店に入ればまだそんなに客はおらず、ゆったりとしたジャズが流れている。
そんな中なじみのシェフであるネブリュスさんに声をかければそんな会話になる。



「つーか強めの酒用意させたのニーカだったのかよ!」
「気のせい」
「ぐぬぅうー…ん? あ。ネブリュスさんのカレー出すんすか?」
「おう、まかないシリーズで一番人気あったからな!」


異界存在のネブリュスさんは人間型の店主、ホロウからカレーの作り方を習い、自分らしいものを創っていた、
それをためしに出してみれば意外とはまる客も現れたのだとか。
かくいう俺もそこの親父さんの揚げるカツと、ネブリュスさんのカレーがお気に入りだった。
そういうわけで、俺はカレーを頼み、ニーカは三種の酒をすこしずつとお任せコースを頼んでいる。
今日のお任せコースは日本食なので、お酒も日本酒三種らしい。
意外とニーカは酒を吞む。いろんな酒に強いが、量は飲めないようで、必ず何種かのお酒を頼んでいる。
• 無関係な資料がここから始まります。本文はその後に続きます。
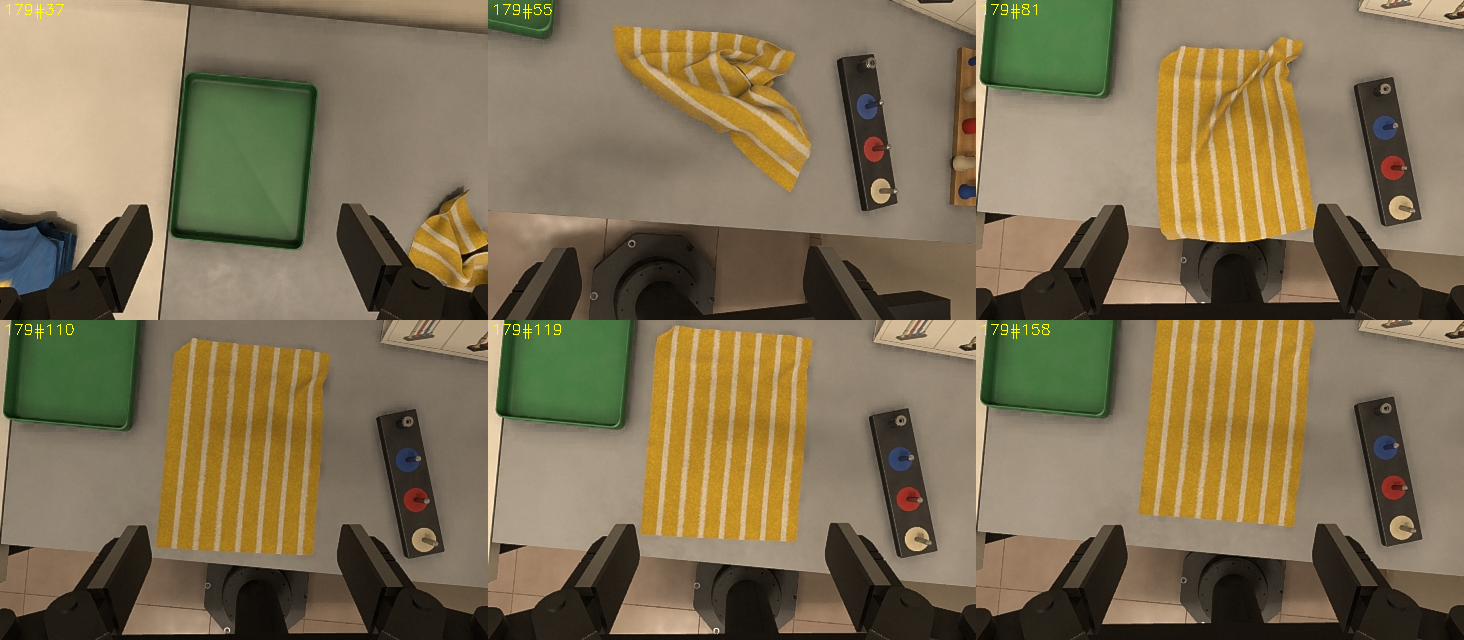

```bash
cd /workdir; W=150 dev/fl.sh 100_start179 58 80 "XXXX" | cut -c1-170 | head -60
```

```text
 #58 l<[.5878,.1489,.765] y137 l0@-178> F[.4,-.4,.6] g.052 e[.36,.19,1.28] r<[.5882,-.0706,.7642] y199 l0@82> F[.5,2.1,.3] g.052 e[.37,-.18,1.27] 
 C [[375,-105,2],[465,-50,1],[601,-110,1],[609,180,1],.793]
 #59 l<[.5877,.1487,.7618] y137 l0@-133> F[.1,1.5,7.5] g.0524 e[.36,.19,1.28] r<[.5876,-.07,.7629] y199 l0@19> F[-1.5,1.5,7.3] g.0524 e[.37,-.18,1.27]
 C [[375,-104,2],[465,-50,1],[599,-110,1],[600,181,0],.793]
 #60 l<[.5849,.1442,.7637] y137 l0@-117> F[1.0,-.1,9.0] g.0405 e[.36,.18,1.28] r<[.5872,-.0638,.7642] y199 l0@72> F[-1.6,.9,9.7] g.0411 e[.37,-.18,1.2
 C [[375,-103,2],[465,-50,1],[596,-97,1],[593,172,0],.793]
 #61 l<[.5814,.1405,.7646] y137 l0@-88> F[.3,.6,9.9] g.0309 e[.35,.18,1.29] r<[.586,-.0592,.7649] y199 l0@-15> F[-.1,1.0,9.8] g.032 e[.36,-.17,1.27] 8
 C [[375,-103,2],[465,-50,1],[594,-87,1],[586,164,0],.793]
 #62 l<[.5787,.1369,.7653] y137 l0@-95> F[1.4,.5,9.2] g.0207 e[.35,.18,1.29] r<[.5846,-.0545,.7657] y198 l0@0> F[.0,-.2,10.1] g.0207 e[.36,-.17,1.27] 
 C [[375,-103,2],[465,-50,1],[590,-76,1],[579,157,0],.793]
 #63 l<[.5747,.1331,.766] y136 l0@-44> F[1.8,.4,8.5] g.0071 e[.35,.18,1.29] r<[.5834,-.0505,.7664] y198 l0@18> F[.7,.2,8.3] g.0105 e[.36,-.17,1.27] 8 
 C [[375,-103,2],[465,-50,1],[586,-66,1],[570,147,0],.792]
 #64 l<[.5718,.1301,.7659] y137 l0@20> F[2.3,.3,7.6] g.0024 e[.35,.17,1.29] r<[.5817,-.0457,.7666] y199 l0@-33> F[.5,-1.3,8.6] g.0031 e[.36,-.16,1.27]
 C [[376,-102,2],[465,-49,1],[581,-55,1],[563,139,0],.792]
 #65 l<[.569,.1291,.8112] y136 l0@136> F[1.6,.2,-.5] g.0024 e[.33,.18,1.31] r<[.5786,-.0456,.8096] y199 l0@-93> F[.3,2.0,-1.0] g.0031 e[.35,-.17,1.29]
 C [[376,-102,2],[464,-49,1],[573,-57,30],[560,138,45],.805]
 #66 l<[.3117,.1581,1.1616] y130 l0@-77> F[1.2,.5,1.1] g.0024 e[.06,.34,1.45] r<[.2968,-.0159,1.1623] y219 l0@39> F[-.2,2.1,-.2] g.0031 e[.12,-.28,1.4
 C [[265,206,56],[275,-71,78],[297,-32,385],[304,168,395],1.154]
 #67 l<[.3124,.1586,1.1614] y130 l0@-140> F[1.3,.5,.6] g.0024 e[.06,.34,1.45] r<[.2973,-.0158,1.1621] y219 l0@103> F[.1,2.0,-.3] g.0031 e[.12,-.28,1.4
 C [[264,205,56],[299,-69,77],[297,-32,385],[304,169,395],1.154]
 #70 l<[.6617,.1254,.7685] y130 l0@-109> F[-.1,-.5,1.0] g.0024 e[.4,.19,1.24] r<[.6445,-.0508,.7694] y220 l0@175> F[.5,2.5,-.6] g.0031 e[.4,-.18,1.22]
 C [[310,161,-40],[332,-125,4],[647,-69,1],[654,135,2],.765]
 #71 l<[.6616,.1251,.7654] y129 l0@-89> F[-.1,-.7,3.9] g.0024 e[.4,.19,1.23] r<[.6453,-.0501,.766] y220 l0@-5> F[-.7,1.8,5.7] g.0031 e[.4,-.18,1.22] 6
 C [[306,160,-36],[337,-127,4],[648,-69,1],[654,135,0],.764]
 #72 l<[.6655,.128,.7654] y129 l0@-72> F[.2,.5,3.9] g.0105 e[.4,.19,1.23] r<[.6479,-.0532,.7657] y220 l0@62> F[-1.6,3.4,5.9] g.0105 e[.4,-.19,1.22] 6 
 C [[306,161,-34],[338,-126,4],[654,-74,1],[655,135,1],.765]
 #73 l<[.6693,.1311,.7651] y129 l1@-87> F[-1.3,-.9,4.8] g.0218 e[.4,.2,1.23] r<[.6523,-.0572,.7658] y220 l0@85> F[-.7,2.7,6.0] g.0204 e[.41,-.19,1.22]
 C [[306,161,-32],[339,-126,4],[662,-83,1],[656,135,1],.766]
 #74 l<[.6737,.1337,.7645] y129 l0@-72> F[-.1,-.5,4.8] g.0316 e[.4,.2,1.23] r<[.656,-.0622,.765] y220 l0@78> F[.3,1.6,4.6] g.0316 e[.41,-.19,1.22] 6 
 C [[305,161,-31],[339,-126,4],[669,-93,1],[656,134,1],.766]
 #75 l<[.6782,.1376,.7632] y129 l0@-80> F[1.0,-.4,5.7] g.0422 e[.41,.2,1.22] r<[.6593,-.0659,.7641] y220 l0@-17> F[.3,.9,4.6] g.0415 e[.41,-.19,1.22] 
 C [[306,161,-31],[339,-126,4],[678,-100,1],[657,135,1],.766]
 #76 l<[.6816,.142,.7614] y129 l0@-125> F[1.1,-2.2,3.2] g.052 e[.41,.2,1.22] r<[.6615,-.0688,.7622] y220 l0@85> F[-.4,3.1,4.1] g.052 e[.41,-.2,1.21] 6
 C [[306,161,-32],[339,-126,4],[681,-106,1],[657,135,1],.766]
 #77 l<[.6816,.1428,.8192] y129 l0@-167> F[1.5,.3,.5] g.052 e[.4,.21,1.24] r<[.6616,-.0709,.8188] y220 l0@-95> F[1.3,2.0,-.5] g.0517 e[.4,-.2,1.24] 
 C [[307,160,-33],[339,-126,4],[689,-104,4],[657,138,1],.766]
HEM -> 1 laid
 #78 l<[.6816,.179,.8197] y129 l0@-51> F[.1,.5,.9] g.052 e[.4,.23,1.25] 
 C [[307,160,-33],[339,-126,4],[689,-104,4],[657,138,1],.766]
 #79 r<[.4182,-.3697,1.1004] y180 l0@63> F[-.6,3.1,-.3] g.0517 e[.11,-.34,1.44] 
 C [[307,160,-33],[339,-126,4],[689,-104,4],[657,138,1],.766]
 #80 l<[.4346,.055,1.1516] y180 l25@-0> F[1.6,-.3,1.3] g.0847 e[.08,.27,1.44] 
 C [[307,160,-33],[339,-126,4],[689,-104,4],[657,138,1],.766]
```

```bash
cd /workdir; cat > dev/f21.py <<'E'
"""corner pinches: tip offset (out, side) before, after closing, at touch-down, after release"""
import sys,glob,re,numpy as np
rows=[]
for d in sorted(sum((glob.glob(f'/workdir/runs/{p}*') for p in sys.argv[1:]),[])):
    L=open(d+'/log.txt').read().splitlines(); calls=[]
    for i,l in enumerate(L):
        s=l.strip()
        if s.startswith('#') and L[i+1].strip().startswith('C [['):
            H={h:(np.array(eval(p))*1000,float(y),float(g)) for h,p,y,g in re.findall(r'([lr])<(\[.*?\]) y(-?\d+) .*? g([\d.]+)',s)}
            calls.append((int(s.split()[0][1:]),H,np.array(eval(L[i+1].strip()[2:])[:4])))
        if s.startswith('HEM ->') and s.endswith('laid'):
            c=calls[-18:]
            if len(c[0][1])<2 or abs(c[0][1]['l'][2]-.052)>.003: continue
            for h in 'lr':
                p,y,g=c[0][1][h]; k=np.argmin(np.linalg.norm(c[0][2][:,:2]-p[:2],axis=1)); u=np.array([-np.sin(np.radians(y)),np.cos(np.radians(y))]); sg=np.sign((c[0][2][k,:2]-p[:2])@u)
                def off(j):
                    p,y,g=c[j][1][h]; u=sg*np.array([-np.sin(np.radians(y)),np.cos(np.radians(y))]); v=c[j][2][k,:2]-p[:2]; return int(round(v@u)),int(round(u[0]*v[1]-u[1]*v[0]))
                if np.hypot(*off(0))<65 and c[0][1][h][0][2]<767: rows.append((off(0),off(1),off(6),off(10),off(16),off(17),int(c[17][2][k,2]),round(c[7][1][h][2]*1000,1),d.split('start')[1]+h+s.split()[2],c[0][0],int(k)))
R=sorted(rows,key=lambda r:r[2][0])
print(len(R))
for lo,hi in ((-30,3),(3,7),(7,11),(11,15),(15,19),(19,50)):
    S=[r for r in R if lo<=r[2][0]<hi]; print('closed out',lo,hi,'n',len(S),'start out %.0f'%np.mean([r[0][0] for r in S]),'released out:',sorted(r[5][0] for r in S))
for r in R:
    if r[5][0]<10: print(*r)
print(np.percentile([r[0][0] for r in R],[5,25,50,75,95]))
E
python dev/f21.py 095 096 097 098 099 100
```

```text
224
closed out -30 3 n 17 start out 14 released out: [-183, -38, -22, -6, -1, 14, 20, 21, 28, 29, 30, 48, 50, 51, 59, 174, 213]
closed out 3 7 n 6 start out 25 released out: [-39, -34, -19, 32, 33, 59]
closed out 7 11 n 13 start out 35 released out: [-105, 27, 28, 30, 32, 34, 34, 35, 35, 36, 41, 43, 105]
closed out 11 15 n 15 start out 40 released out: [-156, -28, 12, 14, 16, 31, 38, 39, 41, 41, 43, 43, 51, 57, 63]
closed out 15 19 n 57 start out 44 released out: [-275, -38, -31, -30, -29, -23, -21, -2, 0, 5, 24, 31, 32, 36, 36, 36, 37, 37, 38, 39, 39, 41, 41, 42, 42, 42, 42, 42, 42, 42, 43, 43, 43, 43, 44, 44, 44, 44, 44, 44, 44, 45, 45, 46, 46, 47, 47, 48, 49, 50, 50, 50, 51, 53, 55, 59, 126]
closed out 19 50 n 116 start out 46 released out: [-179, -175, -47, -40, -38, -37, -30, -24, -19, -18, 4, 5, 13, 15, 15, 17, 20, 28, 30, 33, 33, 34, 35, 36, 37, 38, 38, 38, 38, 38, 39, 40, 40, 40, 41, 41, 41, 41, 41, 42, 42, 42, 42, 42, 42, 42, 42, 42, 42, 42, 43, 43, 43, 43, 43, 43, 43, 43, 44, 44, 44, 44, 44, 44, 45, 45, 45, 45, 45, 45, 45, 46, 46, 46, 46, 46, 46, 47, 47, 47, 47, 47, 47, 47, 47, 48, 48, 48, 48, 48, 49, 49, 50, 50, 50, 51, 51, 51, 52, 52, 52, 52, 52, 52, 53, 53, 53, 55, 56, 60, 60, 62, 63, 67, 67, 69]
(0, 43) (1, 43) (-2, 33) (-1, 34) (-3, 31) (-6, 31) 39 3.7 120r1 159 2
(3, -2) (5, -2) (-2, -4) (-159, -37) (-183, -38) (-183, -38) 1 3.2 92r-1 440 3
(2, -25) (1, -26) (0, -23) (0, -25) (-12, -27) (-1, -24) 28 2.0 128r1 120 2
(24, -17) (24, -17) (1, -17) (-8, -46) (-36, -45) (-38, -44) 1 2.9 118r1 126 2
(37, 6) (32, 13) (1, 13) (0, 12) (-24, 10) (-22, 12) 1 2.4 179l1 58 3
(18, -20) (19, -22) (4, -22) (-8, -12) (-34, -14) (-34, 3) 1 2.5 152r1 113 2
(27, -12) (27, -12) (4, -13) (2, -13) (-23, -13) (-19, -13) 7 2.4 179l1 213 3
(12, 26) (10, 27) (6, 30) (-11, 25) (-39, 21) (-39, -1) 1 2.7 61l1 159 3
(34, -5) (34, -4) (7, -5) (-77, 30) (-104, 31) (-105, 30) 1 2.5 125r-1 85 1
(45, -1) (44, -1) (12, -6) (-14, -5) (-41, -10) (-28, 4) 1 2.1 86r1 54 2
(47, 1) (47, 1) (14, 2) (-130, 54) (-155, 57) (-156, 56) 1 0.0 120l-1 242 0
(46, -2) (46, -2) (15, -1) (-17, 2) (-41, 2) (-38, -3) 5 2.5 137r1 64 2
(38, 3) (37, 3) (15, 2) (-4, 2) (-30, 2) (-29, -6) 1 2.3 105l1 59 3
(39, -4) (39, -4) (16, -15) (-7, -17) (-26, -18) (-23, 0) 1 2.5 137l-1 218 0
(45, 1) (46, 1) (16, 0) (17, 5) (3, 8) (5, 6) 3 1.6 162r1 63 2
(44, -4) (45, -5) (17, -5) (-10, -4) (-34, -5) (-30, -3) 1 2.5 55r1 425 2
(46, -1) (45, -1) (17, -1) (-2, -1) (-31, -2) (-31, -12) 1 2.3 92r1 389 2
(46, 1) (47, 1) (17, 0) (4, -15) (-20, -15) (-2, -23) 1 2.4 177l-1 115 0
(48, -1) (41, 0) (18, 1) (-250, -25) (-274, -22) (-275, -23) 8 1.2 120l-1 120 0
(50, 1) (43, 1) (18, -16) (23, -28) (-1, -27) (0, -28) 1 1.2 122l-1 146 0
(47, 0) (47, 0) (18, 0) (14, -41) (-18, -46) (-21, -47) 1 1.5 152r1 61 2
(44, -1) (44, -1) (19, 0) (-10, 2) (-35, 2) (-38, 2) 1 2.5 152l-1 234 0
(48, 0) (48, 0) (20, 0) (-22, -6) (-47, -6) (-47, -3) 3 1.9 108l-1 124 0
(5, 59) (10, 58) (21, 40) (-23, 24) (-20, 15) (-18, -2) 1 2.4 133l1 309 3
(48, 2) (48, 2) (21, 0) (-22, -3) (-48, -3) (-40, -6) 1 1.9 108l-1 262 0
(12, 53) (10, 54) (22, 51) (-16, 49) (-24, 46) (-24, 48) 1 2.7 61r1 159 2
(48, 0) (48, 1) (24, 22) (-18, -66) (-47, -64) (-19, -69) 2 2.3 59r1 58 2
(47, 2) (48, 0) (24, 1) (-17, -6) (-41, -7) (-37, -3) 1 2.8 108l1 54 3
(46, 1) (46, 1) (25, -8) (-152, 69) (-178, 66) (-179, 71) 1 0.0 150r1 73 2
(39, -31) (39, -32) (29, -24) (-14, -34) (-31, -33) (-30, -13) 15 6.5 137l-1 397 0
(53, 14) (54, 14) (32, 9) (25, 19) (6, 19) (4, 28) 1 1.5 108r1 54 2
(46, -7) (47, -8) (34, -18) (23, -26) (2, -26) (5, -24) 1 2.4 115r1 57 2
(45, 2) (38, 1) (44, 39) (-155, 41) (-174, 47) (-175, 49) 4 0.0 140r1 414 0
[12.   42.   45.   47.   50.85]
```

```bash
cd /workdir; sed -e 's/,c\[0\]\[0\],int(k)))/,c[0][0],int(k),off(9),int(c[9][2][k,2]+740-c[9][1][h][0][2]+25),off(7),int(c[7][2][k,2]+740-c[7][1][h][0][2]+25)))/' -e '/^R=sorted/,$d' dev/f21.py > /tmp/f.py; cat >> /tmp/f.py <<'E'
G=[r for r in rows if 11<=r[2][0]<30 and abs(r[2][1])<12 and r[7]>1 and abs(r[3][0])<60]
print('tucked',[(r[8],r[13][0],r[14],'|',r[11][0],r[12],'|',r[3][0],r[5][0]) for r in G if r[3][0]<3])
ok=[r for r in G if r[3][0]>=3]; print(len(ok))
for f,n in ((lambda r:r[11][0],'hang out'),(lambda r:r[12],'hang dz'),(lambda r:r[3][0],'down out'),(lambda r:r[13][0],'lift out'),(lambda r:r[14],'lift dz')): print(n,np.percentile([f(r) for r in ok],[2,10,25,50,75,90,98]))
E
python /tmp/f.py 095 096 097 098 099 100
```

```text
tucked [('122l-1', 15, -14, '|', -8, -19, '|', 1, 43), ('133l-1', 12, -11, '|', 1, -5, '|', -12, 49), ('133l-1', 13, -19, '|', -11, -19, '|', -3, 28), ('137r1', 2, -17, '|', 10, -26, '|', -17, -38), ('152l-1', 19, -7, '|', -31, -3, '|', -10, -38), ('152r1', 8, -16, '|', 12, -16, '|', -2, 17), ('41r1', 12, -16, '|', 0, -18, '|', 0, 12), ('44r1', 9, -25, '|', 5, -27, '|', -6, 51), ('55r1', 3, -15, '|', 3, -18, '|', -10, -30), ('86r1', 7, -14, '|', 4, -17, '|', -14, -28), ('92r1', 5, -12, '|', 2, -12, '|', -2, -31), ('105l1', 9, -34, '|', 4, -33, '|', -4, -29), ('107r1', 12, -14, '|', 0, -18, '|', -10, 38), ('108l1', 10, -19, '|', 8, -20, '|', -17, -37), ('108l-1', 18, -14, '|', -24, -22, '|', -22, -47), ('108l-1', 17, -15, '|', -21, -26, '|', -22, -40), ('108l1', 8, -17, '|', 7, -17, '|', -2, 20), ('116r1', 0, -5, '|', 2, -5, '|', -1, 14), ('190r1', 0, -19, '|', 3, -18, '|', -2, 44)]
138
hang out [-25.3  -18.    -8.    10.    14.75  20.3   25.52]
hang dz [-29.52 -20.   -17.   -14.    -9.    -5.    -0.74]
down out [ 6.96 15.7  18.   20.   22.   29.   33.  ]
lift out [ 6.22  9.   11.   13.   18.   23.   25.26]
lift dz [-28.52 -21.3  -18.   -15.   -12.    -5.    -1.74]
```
「へい、カレーと、今日はおまけでハンバーグのっけてやんよ」
「うほぁーうっまそー」

ふたりでいただきます、と手を合わせ、がつがつと食べはじめる。


ぴりっと聞いてるスパイスに、ごろごろジャガイモがほくほくで、臭みがしっかりとれたにんじんが少し甘さを分けてくれる。
そこに油分たっぷりなハンバーグの肉厚が重なって、たまらなく幸福感に包まれる。

「ほぉあ〜…うっめえええ」
「ハンガーグ入り、はじめてみた。ひとくち拝借」

ほれ、とスプーンで掬って差し出してやれば、少し面食らったような表情をするニーカ。
くわねえの?と聞けば、勢いよくはぐっと口に含む。

「ん、うまい」
「だろ?」

じゃ、じゃあ。とニーカが今度は芋の煮っ転がしを差し出してくる。
ぱくつけば、鳥みたいだなと言うモンで、誰が鳥頭だ、と返してやった。

「バカか?」
「あん?」
「ほれもうひとくち」
「ぁむ」

「ほら、鳥みたい」

「親鳥のえさやりかよ!」





「っはー…美味かったー」
「だね」


ごちそうさま、と手を合わせるころにはだいぶ客も入って賑やかになっている。
次の店どうするよ? と聞けばダイナーに行こう。と端末を眺めながら言う彼女。

「ダイナーかぁ、そういやいままで通りはするけど入ったことねーなぁ」
「おいしいよ。職場のメンバーもよく行くし」


ほー。そうなのか。と聞けば、お店の店員さんも感じがいいとか。
そりゃいかねーとなと笑えば、そうだな、と笑った。